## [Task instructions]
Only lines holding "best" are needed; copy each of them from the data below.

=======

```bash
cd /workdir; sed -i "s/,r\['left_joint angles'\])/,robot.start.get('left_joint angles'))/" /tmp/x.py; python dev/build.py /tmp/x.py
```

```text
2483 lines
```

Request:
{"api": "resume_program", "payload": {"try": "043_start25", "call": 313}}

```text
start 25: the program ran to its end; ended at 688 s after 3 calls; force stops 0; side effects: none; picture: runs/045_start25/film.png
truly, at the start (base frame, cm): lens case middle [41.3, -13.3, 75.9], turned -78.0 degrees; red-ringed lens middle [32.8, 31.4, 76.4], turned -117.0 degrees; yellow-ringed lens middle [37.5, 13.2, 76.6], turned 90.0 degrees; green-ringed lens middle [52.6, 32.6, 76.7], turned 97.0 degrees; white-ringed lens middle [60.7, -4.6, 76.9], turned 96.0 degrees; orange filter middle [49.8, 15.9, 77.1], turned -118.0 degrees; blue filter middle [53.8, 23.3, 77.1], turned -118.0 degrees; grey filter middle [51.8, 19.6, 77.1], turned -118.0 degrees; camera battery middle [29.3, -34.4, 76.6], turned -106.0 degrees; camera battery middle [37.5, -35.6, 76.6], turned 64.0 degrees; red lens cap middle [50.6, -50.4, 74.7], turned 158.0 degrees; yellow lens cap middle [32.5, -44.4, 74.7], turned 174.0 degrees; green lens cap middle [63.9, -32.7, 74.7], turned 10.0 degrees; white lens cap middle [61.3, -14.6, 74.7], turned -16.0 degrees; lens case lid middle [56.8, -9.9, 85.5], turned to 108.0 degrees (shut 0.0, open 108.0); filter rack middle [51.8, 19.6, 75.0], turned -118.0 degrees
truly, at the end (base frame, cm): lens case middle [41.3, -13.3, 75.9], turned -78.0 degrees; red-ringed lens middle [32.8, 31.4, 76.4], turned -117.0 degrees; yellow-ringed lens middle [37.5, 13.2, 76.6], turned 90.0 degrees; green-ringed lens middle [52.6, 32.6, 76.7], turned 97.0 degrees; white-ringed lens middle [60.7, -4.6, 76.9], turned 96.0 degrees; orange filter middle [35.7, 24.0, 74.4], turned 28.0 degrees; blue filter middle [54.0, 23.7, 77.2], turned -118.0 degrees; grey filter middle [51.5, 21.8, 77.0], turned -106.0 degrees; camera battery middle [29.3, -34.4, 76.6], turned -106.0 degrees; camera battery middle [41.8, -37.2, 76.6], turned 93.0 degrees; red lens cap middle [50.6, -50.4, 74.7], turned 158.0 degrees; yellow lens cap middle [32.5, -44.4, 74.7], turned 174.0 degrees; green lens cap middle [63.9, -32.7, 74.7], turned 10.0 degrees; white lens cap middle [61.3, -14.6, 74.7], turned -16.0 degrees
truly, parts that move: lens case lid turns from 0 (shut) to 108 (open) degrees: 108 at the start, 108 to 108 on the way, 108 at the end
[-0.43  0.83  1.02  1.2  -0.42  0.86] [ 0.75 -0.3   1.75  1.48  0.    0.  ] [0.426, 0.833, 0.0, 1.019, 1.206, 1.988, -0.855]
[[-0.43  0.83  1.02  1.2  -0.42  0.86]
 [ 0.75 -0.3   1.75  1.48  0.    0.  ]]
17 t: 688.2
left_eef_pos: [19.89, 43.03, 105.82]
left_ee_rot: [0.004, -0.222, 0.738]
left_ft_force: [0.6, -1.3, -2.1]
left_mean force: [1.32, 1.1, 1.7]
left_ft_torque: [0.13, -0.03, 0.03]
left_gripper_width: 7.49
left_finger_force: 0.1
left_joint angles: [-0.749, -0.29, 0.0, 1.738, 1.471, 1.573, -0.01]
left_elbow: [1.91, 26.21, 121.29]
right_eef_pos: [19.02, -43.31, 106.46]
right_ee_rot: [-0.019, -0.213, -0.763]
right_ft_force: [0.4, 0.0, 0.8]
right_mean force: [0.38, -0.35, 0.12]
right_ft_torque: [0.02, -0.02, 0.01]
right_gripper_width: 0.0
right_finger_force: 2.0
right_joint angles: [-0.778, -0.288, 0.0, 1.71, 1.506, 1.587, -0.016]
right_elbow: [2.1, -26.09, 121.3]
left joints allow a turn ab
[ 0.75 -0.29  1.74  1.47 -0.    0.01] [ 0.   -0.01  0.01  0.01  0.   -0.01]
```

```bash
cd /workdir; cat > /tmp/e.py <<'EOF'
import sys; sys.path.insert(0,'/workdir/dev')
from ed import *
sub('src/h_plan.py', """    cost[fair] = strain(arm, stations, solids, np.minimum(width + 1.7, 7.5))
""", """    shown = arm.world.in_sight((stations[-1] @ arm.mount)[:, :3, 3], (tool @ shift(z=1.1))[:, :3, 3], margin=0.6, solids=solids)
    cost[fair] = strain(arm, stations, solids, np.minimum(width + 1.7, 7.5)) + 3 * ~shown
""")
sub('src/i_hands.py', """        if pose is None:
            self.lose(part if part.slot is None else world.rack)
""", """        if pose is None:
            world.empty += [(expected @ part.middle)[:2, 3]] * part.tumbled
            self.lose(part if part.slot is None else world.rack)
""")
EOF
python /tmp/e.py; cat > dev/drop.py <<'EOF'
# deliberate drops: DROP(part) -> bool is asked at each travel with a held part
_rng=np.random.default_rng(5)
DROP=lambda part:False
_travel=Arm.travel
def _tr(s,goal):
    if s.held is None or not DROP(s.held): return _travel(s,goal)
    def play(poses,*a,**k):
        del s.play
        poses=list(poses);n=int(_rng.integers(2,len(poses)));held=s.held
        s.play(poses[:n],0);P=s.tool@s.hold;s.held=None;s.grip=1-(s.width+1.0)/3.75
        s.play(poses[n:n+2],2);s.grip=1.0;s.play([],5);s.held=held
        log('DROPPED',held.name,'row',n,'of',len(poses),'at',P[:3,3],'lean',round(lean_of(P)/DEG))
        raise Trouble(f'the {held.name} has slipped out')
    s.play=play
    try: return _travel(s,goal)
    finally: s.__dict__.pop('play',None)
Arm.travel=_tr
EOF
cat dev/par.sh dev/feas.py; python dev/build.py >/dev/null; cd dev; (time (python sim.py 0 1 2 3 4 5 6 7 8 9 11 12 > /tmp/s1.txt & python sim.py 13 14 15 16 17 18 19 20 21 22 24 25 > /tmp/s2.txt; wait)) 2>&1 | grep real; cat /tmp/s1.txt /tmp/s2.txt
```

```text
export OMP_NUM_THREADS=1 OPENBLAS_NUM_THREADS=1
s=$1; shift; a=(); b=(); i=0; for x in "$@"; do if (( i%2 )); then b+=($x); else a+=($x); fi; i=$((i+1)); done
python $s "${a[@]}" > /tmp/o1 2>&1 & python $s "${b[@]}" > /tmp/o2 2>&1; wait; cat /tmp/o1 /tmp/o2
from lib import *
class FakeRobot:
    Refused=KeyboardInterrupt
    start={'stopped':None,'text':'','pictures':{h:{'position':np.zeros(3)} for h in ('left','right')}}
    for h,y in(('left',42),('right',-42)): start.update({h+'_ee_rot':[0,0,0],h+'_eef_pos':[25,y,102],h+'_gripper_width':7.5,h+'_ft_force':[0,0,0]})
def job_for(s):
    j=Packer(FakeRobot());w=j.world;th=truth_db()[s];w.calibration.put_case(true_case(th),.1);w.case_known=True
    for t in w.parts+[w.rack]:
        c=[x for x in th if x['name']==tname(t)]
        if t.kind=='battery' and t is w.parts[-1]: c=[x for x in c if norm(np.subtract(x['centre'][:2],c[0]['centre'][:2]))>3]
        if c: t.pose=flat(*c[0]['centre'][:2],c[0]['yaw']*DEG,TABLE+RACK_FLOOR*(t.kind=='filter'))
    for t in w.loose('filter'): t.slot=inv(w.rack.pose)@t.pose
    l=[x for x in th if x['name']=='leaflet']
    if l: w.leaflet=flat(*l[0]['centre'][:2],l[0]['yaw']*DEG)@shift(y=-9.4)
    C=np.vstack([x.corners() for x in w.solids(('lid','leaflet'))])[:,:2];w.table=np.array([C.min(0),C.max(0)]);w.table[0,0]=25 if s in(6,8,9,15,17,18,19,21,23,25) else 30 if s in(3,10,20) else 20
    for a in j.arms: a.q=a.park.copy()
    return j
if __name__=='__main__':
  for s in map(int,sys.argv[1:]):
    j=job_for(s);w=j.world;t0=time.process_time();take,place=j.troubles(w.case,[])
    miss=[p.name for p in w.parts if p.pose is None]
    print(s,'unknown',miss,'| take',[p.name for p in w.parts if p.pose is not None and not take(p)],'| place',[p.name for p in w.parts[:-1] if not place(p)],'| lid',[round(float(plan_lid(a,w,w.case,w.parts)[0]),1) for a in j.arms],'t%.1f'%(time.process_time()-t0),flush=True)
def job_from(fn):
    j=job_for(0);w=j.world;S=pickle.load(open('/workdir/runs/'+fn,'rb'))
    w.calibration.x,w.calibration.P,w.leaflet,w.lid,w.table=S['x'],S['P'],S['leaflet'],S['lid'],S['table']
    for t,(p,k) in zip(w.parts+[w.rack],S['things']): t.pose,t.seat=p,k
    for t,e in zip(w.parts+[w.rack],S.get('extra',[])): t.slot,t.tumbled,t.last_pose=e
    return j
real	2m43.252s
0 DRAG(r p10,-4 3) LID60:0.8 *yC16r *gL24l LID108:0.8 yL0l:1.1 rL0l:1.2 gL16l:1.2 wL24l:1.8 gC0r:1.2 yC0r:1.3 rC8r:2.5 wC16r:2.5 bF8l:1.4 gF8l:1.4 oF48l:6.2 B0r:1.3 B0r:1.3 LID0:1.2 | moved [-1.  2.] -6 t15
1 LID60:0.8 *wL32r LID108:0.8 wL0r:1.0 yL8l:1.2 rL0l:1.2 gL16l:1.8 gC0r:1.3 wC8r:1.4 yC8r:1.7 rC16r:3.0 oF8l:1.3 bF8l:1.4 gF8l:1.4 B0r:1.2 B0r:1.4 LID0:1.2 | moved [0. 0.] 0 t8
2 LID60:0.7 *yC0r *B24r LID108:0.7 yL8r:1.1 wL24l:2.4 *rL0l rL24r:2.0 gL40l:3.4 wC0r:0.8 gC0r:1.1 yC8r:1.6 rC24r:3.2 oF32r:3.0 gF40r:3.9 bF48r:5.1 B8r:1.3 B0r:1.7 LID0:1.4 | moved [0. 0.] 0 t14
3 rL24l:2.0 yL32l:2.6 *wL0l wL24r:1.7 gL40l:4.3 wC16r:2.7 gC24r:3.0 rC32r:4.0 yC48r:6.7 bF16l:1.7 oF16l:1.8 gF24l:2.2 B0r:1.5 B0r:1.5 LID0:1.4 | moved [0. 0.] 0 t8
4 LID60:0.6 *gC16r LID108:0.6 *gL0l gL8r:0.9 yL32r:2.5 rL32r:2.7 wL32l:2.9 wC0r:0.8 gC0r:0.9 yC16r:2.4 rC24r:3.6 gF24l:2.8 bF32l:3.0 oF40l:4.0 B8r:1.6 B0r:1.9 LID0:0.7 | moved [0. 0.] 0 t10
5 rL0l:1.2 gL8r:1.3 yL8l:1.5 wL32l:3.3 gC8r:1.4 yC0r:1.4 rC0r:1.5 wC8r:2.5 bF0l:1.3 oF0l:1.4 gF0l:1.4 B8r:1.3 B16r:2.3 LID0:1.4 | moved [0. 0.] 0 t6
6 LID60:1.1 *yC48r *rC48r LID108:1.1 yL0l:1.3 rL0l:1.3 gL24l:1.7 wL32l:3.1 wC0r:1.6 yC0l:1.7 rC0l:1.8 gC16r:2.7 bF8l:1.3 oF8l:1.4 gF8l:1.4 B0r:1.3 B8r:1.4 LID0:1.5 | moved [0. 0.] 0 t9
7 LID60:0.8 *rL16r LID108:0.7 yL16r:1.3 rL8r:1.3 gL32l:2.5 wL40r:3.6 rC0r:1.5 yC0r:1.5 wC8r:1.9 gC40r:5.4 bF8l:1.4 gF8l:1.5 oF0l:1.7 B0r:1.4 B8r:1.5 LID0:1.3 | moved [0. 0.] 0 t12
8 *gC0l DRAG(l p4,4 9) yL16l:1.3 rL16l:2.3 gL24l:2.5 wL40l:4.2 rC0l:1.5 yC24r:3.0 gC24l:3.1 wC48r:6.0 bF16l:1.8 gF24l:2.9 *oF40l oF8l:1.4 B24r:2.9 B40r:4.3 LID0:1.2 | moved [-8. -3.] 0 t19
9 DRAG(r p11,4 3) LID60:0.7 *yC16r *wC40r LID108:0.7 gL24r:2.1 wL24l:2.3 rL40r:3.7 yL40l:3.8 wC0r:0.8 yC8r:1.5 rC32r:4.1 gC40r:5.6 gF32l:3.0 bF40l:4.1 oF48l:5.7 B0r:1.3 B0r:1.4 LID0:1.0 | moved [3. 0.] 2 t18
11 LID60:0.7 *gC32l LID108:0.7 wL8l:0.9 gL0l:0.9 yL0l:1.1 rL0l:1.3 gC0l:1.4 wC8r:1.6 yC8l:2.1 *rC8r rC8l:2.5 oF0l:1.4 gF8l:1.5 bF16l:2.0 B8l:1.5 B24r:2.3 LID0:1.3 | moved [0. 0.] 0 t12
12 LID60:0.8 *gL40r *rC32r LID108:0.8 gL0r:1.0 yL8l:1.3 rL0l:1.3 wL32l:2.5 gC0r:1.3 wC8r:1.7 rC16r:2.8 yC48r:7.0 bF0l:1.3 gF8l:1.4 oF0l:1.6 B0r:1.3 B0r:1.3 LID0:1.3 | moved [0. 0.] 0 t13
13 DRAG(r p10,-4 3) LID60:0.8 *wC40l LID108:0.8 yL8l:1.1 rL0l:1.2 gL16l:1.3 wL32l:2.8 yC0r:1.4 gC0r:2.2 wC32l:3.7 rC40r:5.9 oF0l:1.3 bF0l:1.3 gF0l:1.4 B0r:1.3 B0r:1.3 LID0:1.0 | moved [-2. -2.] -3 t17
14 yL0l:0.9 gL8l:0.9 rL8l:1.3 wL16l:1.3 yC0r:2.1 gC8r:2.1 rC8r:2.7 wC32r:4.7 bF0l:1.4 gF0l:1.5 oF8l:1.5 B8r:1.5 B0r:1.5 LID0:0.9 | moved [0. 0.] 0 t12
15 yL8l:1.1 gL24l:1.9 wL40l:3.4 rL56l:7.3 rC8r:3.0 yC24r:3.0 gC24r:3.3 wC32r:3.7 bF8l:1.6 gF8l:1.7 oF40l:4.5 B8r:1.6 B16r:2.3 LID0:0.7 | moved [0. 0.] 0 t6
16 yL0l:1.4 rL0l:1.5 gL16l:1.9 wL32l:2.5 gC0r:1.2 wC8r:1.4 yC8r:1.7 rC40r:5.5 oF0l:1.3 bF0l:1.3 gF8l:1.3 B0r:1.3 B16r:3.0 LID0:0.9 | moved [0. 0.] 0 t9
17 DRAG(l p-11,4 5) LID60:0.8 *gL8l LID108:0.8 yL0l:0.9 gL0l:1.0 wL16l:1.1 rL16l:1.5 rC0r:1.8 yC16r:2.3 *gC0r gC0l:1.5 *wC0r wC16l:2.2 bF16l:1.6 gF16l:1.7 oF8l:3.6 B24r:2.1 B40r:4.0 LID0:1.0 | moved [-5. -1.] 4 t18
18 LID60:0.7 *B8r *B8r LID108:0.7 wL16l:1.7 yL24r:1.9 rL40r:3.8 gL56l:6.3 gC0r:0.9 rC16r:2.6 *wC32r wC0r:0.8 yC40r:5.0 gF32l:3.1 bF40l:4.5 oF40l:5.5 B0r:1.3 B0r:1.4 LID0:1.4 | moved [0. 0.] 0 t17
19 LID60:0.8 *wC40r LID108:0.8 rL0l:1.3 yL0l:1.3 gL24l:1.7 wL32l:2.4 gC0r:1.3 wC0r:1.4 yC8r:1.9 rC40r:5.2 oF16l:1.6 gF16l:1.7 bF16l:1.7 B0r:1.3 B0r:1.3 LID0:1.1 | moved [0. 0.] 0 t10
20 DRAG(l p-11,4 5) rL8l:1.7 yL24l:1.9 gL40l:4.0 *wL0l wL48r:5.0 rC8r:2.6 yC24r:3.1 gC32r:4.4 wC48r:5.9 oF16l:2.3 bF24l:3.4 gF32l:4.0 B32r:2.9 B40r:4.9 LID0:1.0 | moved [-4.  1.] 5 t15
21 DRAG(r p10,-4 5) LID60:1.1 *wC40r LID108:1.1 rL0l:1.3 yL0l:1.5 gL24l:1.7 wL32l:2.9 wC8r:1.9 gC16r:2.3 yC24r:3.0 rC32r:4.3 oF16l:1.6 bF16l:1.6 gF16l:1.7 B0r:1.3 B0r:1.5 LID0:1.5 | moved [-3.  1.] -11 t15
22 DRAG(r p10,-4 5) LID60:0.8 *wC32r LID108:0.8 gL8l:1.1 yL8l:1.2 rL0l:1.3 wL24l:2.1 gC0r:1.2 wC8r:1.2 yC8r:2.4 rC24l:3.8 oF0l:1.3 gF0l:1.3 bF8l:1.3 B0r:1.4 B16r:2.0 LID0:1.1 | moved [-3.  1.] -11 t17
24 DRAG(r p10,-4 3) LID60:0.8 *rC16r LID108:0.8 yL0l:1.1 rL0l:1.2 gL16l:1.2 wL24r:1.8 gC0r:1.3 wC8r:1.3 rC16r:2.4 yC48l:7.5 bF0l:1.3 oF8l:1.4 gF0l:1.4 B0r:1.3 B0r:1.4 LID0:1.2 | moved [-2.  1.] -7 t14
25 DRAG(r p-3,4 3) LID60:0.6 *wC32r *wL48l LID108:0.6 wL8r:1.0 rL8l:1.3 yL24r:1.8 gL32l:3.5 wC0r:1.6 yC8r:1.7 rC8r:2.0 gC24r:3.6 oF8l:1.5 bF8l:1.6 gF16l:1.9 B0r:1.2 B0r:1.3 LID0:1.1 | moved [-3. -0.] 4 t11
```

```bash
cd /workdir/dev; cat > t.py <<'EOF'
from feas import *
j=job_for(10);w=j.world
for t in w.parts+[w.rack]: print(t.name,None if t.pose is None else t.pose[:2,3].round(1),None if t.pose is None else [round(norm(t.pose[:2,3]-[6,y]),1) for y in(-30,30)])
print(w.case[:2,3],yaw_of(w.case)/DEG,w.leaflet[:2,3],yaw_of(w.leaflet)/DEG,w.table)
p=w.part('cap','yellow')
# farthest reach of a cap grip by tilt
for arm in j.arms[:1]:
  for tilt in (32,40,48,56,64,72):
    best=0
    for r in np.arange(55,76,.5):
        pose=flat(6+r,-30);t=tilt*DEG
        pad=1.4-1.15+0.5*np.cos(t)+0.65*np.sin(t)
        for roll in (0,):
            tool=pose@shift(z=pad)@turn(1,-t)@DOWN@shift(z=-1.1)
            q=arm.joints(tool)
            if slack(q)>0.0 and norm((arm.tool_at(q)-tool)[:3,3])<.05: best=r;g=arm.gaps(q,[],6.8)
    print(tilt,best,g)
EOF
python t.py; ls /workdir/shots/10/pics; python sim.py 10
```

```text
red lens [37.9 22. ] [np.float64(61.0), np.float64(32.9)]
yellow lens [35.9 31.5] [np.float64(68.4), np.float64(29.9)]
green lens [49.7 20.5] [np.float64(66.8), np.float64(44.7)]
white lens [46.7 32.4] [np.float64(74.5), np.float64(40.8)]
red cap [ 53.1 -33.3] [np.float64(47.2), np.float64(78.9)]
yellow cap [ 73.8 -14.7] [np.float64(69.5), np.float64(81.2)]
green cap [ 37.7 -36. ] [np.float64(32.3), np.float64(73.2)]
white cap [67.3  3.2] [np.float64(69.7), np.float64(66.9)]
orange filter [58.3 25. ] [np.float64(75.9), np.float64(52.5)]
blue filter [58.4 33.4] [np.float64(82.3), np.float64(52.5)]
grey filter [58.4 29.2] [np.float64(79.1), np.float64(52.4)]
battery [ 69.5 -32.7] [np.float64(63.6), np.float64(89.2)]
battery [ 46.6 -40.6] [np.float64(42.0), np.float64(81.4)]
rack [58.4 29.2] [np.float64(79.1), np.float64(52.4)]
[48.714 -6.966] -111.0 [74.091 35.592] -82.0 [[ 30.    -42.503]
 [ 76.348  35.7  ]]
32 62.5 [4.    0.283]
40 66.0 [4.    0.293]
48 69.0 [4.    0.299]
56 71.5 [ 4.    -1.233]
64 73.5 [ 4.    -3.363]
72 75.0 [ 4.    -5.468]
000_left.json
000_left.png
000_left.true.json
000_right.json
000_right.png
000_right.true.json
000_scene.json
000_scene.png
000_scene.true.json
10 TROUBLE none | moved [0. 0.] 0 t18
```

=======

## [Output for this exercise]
    best=0
            if slack(q)>0.0 and norm((arm.tool_at(q)-tool)[:3,3])<.05: best=r;g=arm.gaps(q,[],6.8)
    print(tilt,best,g)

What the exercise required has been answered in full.